When they had completed their Chapel, the Bishop came and they had a large celebration. After the Mass, the Bishop sat with all the Sisters around him in a large circle. He spoke. Then Father Le Pailleur spoke. He talked about their beginnings. He mentioned all the founding Sisters by name, one by one, all except Jeanne. It was as if she wasn’t there, and had never been there.

Only once in that 27 years was there any official recognition of her presence. The Sisters had been given the chance to earn rent from one of their properties. A rich benefactor had warned them that they really needed to make up their mind about this because their identity depended on it. The Sisters were divided. Some argued that the rents were God’s way of making sure they were provided for. Others believed that if they came to rely on rents they would forget that they were dependent every day on God.

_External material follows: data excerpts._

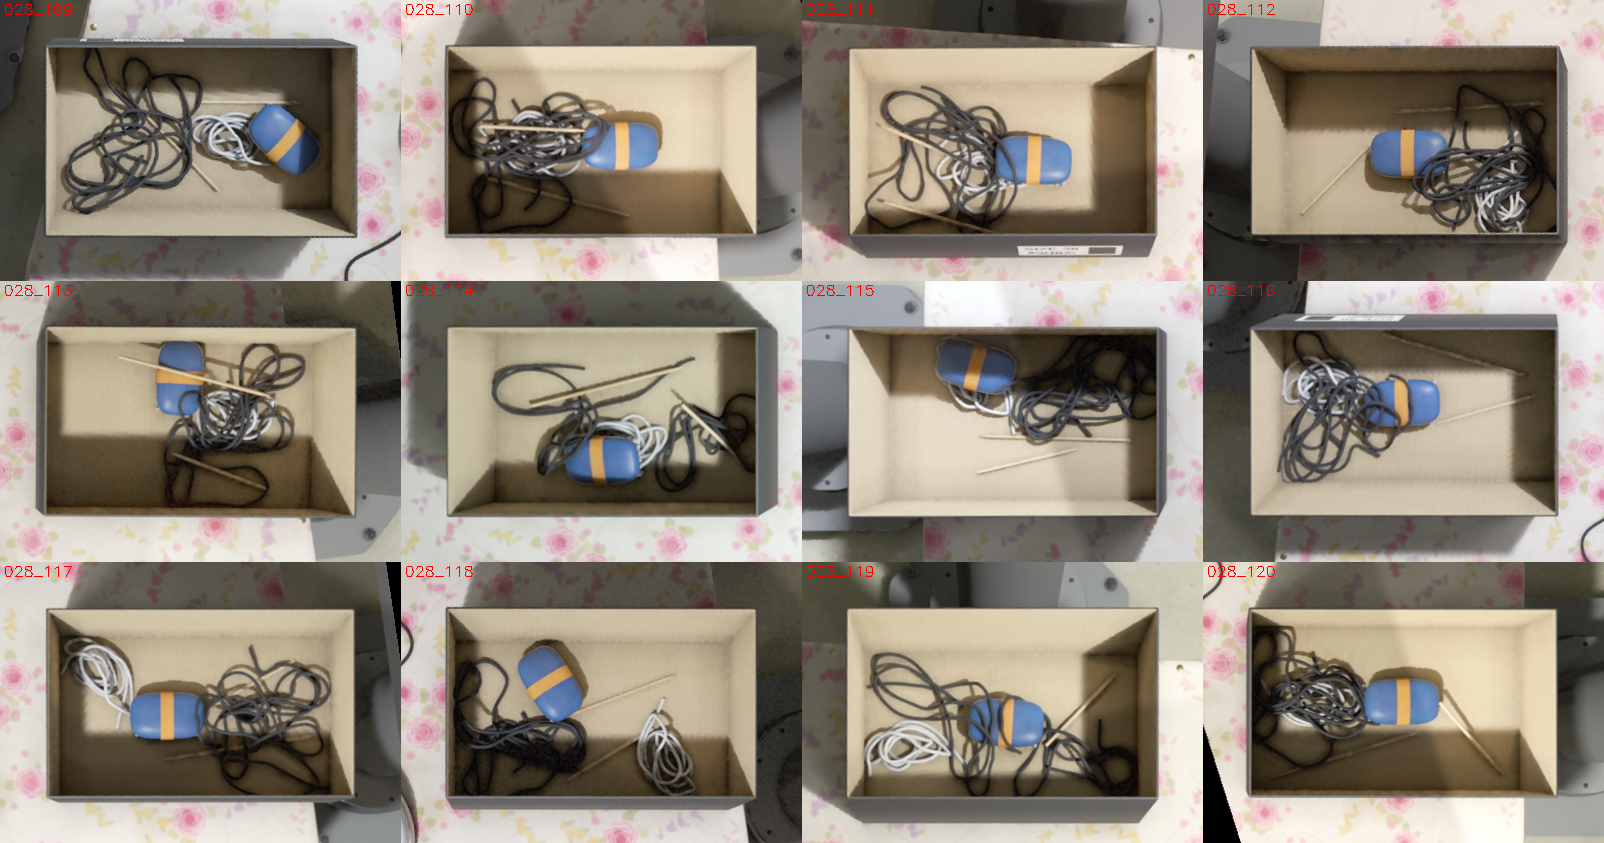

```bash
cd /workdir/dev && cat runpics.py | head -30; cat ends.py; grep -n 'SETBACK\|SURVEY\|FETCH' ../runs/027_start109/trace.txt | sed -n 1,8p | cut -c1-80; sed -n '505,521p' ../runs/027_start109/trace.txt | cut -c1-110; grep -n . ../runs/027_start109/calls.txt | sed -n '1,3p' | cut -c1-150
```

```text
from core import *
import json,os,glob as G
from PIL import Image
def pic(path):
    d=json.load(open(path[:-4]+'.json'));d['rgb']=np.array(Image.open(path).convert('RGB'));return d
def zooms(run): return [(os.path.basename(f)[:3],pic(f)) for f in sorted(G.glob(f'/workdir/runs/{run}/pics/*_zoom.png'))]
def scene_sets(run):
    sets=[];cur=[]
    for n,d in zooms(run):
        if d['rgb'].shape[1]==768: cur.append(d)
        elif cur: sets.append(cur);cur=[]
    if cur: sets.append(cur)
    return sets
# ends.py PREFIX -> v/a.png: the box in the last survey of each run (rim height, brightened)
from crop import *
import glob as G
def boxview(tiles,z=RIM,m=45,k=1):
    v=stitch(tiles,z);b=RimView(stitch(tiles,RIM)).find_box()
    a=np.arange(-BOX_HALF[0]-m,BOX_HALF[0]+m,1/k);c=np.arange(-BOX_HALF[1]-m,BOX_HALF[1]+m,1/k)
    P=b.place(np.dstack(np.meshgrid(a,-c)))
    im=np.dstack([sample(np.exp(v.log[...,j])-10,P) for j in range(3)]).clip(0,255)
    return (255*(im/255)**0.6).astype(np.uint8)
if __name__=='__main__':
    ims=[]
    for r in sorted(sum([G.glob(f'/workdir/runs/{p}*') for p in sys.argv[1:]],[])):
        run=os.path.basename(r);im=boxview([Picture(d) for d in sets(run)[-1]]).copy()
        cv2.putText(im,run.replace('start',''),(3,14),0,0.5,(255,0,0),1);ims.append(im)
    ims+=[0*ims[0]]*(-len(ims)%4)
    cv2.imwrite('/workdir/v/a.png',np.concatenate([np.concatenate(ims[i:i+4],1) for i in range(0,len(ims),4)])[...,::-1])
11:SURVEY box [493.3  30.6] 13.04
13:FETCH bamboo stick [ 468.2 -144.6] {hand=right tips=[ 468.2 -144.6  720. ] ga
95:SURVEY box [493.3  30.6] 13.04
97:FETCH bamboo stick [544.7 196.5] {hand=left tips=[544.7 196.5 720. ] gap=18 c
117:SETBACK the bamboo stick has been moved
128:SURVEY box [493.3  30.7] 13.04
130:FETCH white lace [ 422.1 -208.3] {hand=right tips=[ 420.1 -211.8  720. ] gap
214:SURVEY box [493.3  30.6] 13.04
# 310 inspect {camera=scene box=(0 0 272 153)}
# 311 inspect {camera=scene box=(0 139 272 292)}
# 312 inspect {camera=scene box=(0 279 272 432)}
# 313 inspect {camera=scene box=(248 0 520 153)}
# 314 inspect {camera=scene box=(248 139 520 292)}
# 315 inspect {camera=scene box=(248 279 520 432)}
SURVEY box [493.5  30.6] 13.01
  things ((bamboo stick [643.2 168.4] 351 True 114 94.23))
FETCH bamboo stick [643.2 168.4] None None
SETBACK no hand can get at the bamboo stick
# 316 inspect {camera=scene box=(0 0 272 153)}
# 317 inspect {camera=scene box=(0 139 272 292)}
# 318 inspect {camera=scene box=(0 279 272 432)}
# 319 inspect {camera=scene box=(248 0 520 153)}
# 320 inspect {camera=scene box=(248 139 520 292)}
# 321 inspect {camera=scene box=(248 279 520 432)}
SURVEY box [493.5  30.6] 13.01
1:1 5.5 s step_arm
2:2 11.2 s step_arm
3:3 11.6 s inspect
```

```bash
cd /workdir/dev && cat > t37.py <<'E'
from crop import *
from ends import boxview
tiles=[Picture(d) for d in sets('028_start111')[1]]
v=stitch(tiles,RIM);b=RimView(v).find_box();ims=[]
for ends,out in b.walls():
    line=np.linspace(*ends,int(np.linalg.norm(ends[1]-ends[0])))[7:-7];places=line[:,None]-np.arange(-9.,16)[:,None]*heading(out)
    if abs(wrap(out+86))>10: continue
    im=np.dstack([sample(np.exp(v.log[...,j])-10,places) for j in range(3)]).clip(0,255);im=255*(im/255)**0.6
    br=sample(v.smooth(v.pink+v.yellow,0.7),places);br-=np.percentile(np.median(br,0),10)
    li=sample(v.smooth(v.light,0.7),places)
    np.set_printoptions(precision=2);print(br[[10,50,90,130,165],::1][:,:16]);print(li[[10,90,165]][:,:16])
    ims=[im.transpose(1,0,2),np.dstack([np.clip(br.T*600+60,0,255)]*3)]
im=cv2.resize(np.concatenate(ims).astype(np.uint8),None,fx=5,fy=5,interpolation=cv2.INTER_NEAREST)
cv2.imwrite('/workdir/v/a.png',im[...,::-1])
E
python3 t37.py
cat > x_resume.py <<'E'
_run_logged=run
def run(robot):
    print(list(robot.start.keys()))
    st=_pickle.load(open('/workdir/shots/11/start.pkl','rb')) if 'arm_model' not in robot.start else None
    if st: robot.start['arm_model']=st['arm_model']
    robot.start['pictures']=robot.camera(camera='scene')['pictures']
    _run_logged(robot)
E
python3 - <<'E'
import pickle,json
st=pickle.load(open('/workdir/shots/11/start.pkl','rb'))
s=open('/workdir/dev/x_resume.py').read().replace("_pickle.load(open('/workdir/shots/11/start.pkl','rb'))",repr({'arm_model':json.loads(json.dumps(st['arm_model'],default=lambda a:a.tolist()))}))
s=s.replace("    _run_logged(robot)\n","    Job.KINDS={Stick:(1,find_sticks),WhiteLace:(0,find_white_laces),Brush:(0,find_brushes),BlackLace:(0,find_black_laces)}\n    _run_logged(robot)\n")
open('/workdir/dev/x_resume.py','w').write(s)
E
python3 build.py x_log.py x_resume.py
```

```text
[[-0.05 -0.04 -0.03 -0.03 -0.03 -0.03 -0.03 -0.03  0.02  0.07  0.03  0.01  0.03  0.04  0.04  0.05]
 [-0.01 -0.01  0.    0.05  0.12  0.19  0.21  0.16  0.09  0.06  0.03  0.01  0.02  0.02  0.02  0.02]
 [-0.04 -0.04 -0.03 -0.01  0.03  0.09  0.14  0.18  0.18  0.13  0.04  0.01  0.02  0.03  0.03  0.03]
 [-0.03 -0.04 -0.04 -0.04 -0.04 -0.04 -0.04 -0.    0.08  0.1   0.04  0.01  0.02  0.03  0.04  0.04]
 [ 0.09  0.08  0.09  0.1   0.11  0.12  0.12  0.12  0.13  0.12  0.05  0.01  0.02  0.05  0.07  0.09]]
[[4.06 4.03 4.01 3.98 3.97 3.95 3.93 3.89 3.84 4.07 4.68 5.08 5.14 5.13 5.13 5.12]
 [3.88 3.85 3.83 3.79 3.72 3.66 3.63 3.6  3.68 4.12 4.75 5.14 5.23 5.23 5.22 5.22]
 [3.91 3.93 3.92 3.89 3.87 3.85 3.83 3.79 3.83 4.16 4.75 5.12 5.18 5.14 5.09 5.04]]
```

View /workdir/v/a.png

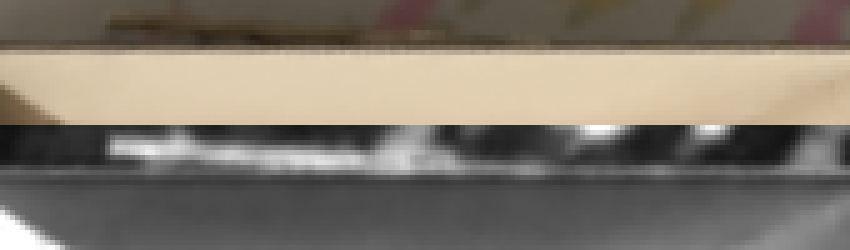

Someone remembered Jeanne Jugan in the novice house. They called her to the meeting, even though she wasn’t formally part of the council; she hadn’t even formally been professed as a full member of her own Order. They gave Jeanne the casting vote, and her signature appears on that one document. Significantly Father le Pailleur’s signature is not on that document.

Then Jeanne returned to the novice house. Those who remembered Jeanne afterwards remember an old tall peasant women with piercing blue eyes. They remember how joyful she was. They remembered how she joined in their work and their recreation. They remembered the advice she gave them about being ‘little’: if they were going to be of real help to the old people in their care, they had to be genuinely little with the little people, not be ladies condescending to do good.

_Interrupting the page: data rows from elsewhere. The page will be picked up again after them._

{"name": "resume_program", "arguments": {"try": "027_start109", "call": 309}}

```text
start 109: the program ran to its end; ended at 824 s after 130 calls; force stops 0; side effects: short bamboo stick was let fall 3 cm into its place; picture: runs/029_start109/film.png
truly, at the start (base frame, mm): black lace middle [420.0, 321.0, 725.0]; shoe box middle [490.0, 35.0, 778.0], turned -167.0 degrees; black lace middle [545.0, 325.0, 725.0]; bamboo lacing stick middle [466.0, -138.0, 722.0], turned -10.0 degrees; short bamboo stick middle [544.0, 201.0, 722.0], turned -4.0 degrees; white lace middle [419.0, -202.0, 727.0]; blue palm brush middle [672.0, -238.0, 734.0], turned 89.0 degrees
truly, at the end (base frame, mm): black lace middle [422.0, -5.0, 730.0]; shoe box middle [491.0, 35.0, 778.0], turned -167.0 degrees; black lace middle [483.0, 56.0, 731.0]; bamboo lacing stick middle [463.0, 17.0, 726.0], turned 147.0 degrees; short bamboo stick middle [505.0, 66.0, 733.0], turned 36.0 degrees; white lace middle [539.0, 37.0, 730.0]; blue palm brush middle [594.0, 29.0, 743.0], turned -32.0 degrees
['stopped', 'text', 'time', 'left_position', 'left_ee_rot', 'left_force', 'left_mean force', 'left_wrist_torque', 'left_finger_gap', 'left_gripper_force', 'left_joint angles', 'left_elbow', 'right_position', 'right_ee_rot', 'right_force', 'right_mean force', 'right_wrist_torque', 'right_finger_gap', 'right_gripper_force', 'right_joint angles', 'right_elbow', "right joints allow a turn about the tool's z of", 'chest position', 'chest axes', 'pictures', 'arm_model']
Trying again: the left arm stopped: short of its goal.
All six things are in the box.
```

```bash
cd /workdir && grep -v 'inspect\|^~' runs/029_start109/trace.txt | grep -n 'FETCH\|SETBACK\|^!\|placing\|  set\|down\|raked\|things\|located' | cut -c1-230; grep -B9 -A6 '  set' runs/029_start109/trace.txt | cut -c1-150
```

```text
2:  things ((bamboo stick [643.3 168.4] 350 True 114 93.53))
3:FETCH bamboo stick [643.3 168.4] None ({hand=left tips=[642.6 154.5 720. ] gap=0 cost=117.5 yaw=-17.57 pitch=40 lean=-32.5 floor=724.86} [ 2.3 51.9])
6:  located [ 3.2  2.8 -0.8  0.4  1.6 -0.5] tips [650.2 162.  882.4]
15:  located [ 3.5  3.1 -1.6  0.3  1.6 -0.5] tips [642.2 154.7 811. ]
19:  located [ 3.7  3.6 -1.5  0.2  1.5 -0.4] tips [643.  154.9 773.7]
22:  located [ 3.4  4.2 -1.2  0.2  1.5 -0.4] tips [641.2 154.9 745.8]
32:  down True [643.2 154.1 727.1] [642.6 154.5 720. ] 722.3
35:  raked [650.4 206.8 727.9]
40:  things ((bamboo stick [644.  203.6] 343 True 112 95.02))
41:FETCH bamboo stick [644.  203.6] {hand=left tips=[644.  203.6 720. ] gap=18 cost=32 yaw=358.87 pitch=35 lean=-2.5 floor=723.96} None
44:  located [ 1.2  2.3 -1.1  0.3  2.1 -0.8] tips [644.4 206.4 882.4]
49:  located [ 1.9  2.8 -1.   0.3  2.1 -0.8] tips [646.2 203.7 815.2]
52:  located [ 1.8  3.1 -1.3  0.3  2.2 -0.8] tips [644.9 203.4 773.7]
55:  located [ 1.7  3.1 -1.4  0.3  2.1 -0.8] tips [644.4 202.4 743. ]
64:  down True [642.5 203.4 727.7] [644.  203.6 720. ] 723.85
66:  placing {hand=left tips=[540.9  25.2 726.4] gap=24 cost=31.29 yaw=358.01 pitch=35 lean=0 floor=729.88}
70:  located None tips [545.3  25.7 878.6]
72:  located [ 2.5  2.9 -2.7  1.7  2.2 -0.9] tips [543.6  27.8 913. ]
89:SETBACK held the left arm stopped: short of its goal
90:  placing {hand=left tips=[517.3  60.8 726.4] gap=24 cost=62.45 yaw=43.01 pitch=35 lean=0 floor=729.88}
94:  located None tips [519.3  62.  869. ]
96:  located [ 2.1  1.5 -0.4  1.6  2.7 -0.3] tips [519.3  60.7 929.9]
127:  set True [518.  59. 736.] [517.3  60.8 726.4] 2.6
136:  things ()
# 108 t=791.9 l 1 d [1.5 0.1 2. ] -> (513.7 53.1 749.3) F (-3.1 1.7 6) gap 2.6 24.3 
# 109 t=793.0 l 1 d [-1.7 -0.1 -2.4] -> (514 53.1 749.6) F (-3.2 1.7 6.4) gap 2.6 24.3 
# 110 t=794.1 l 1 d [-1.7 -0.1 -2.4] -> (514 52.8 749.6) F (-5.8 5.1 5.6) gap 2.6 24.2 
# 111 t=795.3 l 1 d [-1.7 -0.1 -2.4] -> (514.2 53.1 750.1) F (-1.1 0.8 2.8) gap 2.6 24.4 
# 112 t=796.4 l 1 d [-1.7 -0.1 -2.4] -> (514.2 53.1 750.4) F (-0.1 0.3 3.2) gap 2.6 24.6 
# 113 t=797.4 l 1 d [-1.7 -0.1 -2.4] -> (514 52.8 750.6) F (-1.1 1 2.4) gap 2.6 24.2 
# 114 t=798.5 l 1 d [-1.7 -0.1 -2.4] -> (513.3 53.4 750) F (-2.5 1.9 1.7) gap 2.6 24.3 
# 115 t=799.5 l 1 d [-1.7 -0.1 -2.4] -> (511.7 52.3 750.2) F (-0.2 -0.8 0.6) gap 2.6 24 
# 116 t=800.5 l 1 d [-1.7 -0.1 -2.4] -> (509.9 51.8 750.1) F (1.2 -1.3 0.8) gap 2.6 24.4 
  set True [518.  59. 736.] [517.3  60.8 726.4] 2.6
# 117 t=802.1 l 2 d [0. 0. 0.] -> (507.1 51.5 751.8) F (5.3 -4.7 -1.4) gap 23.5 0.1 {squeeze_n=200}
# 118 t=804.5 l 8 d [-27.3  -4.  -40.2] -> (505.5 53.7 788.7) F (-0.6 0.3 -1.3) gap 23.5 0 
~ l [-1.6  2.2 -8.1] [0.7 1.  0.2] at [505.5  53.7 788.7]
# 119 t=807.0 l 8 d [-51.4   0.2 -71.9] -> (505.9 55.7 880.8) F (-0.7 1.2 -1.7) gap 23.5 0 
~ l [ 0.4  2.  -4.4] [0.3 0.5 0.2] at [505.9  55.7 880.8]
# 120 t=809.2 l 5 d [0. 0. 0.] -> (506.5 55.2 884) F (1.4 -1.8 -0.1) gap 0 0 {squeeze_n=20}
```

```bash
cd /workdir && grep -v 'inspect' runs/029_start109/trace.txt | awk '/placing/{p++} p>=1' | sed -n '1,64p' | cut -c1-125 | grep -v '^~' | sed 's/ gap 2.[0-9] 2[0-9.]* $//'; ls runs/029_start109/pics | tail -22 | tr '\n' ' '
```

In her forced retirement, being pushed away into the ranks of the least important members of the Order, Jeanne discovered how to put on the whole armour of God. She refused to be bitter, as most of us would be tempted to. Instead, she went into that silence, that withdrawal, to find God, to find joy. Then, with a twinkle in her eye, she discovered she was actually in a position to pass on her values to every new member of the Order as they came through the Novice house.

She died on St Joseph’s Day 1879, which was also Father le Pailleur’s feast day, so there was no announcement of her death. The next day, Father le Pailleur sent out a circular letter to all the houses of the Little Sisters of the Poor, thanking them for their good wishes and congratulations on his feast day. There was no mention of the death of the Founder of the Order.

The story does end well. The villain of the piece, Auguste le Pailleur, was eventually removed from his position as Superior and sent to a convent in Rome for the rest of his days. One wonders whether he found the same joy in his forced confinement as Jeanne had in hers.

Jeanne was recognised by 1902 as the Founder and first Sister of the Order. She was beatified by Pope John Paul II in 1982 and Pope Benedict made her a Saint in 2009.

You and I are unlikely to be beatified and canonised. We are the wrong denomination, for a start. But Jeanne Jugan reminds us to use the whole armour of God not as a defence against the world, but as a way of turning the world’s attacks into new opportunities for being close to God.